On 19 and 20 July 2010, the Supreme Court will hear an appeal in the criminal case of R v Maxwell. The case concerns the Court of Appeal’s power to order a retrial. In 1988 the Appellant and another man were convicted of murdering an 85 year-old man in a robbery at his home, and were sentenced to life imprisonment. They appealed unsuccessfully to the Court of Appeal in 1999, on grounds which did not relate to police misconduct. Following the intervention of the Criminal Cases Review Commission, the case was referred back to the Court of Appeal (Hooper LJ, Cooke and Swift JJ), which quashed their convictions in December 2009.

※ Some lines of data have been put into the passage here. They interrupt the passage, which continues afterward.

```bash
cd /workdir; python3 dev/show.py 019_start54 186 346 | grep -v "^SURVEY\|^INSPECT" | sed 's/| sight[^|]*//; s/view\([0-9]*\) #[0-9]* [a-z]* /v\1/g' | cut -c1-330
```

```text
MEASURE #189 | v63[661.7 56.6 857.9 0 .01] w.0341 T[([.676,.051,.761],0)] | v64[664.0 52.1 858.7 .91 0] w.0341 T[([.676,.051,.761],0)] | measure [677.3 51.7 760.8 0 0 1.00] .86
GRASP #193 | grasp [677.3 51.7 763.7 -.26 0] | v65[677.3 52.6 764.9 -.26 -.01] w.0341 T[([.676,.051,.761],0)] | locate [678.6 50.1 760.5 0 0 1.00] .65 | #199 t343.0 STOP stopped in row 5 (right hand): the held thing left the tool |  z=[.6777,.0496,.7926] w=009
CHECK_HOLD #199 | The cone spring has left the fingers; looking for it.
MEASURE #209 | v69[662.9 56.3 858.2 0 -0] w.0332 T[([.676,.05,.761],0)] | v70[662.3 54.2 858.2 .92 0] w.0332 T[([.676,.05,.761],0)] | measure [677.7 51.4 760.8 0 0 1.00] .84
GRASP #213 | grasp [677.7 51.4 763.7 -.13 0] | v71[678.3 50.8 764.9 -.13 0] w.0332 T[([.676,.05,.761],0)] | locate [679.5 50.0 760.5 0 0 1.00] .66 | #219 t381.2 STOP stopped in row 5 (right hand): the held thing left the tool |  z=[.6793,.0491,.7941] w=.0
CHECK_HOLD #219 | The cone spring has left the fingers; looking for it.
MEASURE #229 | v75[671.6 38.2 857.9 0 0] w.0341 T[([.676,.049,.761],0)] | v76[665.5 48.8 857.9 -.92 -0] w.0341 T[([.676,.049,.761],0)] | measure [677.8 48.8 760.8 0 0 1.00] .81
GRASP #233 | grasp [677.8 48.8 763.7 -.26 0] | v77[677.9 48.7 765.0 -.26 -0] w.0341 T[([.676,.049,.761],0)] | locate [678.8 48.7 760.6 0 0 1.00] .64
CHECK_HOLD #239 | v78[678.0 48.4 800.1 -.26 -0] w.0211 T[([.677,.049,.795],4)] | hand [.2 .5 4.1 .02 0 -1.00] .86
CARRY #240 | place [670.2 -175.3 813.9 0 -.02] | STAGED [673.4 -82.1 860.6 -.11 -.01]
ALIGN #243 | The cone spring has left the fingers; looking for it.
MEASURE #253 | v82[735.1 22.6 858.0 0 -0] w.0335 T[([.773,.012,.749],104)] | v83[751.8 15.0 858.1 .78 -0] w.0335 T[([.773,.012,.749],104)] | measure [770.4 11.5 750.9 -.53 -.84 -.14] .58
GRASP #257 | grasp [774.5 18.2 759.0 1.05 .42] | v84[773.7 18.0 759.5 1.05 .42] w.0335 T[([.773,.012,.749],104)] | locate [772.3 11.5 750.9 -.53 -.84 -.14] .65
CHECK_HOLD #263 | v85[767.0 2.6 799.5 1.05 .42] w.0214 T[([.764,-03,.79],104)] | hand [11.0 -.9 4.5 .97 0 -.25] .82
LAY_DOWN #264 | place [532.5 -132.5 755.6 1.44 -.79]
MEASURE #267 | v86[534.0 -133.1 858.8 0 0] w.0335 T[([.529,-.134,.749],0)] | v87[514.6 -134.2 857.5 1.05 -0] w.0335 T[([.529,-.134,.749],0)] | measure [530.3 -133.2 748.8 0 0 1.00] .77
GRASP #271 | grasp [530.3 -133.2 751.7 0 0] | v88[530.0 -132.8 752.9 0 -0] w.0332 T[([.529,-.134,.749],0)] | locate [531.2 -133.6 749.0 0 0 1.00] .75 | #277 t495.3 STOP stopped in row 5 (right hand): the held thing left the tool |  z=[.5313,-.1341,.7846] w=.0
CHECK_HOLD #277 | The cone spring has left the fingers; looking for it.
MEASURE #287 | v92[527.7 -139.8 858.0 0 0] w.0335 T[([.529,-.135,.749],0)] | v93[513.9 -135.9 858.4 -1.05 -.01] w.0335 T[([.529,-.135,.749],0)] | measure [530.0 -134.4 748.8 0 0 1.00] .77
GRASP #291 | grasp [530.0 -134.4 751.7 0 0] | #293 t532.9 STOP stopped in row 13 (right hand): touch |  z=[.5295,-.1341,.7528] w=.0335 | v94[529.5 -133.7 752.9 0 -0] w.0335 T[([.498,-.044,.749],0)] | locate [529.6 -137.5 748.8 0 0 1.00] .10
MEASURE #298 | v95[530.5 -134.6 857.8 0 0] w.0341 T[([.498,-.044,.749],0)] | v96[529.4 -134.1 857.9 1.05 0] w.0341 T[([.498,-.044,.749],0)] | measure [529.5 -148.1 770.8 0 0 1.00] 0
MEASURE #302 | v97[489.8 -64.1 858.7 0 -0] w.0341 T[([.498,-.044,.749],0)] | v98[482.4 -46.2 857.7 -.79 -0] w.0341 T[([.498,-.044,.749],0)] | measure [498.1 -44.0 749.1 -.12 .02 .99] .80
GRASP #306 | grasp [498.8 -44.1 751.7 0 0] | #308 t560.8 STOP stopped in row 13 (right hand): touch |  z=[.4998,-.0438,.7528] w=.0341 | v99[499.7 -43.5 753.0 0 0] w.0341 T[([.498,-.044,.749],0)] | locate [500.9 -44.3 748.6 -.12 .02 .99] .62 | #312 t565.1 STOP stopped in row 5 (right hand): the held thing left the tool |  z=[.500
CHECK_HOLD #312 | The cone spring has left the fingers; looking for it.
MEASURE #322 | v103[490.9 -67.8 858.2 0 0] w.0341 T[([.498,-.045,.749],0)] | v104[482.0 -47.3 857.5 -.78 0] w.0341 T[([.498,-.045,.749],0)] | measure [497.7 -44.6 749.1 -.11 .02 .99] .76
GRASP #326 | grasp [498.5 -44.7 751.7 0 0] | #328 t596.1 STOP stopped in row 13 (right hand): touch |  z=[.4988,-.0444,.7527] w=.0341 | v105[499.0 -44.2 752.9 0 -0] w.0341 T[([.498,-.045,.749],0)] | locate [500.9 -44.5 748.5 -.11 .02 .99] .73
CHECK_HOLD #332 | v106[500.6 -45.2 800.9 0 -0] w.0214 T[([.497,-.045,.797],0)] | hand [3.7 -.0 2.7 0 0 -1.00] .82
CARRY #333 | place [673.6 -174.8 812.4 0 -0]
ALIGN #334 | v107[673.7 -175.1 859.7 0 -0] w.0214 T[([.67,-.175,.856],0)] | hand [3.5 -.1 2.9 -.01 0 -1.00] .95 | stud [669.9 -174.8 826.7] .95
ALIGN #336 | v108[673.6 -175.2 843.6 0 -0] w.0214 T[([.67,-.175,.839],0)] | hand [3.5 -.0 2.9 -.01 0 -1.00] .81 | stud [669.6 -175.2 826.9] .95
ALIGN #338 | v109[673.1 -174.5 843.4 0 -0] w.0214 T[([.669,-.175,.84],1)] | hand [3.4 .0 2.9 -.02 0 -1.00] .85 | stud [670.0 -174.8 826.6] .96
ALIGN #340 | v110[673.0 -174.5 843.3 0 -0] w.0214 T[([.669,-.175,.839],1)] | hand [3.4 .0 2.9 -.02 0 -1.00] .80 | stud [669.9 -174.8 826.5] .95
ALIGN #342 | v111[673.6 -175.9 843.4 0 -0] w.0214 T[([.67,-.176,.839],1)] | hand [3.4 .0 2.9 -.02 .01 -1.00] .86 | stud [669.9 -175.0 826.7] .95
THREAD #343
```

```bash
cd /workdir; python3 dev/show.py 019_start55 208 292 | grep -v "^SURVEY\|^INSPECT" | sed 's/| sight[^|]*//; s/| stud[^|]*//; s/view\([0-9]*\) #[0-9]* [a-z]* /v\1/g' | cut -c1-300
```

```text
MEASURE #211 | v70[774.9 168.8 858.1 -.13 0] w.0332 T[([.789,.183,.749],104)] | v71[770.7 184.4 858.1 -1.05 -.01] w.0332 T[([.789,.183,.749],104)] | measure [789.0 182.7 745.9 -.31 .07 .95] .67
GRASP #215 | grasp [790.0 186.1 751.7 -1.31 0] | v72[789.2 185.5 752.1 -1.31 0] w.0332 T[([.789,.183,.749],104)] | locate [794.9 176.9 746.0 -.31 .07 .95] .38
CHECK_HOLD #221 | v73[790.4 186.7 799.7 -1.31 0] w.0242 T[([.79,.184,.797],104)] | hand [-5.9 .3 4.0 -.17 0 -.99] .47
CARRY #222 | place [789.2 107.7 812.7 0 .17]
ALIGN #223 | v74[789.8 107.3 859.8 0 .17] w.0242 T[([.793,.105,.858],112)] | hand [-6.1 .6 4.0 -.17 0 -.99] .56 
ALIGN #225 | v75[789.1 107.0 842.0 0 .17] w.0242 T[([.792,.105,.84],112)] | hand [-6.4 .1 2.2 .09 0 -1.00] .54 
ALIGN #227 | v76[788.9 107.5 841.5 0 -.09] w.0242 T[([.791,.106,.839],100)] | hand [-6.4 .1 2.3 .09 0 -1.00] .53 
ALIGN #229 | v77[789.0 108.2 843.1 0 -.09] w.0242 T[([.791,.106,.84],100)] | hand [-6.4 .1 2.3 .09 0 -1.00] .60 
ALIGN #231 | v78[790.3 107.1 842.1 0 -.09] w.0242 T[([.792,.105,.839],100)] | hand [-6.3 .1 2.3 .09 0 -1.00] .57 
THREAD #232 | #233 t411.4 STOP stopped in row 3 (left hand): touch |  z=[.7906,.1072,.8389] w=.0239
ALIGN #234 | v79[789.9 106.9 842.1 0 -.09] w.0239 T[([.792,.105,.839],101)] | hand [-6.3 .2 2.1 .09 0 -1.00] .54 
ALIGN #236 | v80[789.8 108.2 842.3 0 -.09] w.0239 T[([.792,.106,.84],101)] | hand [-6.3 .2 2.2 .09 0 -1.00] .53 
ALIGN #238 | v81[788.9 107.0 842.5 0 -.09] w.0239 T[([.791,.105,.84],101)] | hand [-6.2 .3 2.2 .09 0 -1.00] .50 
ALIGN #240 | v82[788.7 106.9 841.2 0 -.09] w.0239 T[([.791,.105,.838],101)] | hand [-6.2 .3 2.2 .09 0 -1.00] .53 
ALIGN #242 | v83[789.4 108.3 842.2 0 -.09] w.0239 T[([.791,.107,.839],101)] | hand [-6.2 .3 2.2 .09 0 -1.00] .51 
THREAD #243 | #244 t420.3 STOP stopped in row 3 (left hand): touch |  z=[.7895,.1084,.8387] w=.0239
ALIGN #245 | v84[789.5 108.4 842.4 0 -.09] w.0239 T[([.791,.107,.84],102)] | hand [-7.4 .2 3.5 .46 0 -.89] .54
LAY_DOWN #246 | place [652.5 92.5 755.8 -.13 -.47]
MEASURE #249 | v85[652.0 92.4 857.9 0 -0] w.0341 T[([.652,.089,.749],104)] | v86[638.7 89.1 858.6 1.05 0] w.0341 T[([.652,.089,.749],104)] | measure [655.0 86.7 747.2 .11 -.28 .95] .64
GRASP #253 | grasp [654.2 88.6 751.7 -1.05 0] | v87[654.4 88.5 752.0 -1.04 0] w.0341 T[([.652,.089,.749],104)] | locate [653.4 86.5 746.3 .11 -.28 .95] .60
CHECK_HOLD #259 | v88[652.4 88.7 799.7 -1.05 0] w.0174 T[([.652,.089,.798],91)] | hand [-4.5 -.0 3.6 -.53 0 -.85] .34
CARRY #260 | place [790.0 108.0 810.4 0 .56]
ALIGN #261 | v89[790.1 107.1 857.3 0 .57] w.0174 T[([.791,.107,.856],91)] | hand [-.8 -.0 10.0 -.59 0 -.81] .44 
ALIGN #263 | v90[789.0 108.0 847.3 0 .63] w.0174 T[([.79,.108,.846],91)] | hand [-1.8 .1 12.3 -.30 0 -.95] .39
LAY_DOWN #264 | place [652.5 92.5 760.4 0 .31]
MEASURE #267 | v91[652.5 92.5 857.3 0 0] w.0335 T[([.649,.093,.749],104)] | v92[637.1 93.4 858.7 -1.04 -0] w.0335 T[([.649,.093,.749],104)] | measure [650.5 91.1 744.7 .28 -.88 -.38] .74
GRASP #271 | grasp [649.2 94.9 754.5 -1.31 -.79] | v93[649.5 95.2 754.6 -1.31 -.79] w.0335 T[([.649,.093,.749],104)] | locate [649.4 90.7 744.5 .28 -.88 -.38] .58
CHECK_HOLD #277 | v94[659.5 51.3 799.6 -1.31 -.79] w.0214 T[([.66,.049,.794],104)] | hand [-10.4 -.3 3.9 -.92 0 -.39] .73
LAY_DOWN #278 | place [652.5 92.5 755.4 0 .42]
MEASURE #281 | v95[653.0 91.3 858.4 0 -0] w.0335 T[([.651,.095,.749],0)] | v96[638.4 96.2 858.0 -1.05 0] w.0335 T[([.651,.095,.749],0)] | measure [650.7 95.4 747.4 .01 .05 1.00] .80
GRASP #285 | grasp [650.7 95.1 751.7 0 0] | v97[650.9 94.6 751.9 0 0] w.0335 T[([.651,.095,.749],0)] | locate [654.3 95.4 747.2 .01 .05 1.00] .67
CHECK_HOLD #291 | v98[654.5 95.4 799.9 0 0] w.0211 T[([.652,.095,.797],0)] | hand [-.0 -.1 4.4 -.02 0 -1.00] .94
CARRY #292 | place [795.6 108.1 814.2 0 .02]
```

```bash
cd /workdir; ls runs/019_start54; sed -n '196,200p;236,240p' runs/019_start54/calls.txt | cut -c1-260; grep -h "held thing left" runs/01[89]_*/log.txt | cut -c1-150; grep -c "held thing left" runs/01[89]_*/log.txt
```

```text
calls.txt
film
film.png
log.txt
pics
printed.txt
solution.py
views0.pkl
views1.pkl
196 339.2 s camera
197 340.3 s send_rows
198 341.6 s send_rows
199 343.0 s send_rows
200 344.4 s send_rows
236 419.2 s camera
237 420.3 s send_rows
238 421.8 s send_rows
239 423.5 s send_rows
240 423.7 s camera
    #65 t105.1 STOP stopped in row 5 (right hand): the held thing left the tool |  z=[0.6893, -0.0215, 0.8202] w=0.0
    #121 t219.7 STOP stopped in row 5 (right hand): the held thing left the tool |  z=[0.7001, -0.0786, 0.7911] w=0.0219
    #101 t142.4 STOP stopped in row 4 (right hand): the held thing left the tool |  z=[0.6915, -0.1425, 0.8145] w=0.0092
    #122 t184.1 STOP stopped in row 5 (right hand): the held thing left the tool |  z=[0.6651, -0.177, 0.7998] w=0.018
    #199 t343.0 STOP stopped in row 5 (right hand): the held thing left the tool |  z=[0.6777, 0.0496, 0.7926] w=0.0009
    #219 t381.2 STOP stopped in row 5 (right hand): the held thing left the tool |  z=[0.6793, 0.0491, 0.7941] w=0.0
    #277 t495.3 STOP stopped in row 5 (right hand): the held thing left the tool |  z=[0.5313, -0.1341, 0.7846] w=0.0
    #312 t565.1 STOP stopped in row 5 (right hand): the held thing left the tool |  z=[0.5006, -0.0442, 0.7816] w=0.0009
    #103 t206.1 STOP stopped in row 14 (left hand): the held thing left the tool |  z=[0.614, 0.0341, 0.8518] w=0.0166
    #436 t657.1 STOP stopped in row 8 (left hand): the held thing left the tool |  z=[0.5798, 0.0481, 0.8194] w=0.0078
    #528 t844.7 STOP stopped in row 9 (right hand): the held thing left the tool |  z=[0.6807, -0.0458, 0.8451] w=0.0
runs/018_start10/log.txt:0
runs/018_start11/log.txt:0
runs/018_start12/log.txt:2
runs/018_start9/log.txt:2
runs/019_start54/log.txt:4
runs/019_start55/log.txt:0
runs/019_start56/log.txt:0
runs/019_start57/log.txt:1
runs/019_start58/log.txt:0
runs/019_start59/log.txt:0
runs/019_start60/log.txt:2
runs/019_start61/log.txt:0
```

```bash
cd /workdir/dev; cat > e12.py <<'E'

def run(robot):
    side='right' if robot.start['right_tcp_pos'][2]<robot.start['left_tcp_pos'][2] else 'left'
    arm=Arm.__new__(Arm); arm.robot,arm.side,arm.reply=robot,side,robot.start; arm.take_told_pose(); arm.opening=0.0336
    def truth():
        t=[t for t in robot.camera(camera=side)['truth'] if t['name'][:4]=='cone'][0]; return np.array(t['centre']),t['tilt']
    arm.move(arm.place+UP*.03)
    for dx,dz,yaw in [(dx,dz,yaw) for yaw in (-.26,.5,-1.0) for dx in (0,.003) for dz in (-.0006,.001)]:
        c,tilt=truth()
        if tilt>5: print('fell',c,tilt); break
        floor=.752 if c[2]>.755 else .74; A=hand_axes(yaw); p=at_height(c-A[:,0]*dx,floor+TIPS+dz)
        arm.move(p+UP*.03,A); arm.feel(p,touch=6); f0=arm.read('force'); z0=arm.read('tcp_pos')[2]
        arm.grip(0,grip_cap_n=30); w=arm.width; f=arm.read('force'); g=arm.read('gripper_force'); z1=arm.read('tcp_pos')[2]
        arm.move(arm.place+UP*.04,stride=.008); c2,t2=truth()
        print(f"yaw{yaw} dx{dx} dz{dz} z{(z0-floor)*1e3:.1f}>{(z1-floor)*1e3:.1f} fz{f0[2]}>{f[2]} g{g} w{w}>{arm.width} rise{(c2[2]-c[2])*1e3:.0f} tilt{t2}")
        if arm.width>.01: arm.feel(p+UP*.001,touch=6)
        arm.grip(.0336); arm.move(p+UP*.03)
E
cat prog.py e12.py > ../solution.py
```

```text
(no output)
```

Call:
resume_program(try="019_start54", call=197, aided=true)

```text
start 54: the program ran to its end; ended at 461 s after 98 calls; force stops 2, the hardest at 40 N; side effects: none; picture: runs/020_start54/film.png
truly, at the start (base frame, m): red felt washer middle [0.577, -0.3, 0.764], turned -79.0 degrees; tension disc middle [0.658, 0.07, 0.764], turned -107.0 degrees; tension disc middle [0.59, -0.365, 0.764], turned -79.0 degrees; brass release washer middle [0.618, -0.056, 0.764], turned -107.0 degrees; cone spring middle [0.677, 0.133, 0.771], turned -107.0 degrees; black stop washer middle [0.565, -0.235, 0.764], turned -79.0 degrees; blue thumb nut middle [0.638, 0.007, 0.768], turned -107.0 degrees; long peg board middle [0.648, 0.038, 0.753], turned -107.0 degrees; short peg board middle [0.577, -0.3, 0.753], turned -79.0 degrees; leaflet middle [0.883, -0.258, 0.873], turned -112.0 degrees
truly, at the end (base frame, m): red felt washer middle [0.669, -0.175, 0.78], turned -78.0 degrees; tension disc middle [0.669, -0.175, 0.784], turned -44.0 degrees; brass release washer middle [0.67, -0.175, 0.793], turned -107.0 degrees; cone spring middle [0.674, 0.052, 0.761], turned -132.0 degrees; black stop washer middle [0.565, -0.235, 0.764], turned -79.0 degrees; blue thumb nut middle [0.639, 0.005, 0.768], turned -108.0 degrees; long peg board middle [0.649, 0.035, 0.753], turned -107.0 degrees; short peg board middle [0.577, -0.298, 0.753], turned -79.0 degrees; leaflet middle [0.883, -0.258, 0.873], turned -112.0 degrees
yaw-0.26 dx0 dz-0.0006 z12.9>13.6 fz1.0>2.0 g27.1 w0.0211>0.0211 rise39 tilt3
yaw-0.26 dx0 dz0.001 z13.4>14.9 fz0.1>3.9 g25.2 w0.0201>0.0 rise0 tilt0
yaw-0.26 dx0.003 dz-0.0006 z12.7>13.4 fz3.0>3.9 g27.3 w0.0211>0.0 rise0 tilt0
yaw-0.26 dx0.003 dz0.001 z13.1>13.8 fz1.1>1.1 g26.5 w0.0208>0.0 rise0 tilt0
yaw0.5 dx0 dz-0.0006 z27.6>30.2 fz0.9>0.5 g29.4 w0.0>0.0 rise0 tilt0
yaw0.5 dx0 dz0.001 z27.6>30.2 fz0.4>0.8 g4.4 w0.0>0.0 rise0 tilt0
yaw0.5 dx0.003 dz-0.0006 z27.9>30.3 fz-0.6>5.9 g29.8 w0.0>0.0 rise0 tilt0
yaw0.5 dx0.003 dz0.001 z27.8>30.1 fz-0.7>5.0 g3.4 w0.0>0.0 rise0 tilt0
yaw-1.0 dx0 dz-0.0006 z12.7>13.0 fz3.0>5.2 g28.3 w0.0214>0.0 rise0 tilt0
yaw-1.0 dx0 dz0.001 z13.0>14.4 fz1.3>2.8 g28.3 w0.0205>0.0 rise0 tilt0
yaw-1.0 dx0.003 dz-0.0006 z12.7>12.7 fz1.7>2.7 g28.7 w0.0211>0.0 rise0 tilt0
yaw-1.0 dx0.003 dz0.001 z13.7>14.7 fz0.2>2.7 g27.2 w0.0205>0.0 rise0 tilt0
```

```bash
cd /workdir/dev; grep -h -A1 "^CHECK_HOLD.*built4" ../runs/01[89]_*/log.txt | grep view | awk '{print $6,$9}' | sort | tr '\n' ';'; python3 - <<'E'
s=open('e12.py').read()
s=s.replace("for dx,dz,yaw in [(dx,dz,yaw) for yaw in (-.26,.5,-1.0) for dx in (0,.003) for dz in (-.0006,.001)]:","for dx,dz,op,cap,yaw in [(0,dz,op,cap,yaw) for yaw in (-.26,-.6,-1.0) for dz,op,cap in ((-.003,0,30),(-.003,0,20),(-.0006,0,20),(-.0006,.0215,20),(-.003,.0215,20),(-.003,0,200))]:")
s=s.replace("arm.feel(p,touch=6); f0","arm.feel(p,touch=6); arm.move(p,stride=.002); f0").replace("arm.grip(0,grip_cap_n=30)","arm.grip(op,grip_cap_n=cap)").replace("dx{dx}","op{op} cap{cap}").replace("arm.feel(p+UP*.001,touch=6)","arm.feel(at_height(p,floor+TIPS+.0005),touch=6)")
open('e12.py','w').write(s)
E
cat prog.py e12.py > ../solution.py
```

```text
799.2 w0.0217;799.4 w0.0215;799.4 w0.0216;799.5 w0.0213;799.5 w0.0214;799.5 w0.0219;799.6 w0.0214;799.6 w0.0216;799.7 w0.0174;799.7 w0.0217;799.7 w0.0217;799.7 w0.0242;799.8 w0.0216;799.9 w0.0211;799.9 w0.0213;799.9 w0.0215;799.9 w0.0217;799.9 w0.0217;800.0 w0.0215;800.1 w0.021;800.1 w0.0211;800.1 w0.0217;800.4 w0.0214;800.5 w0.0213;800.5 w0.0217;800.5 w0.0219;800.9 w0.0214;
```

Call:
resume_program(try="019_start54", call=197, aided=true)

Following the successful appeal, the Appellant’s co-defendant was discharged, but the Court of Appeal ordered that the Appellant should face a retrial.  He is appealing this decision to the Supreme Court. Due to the potential retrial, Hooper LJ placed reporting restrictions on the hearing, preventing publication of the arguments advanced before the Court.  There was a report of the appeal decision in the Yorkshire Evening Post which gives some of the background.  The Court’s judgment has not been made public either, but the Supreme Court case summary indicates that the issue in the appeal is ‘Whether the Court of Appeal can order a retrial having quashed a conviction on the grounds of serious executive or prosecutorial misconduct, and if so, in what circumstances.’ The summary indicates that

‘An investigation by the Criminal Cases Review Commission into the West Yorkshire police investigation revealed serious police and prosecutorial misbehaviour, and the case was referred to the Court of Appeal in November 2008. The Respondent accepted at that stage that the convictions were unsafe, and that had the Court of Appeal been aware in 1999 of the benefits promised by police officers to the key witness the convictions would have been quashed then and a retrial would not have been ordered. The Appellant would have been released in 1999.’

It is not clear why the Court of Appeal considered that a retrial is appropriate in 2010, if the prosecution accepted that it would not have been appropriate in 1999. In any event, it will be interesting to see how the Supreme Court approaches the question of whether a person should be placed at risk of conviction a second time, when their first conviction was procured by misconduct on the part of the police and prosecution. There are strong public interest arguments in favour of denying the state a second chance to prosecute in such circumstances, however serious the offence.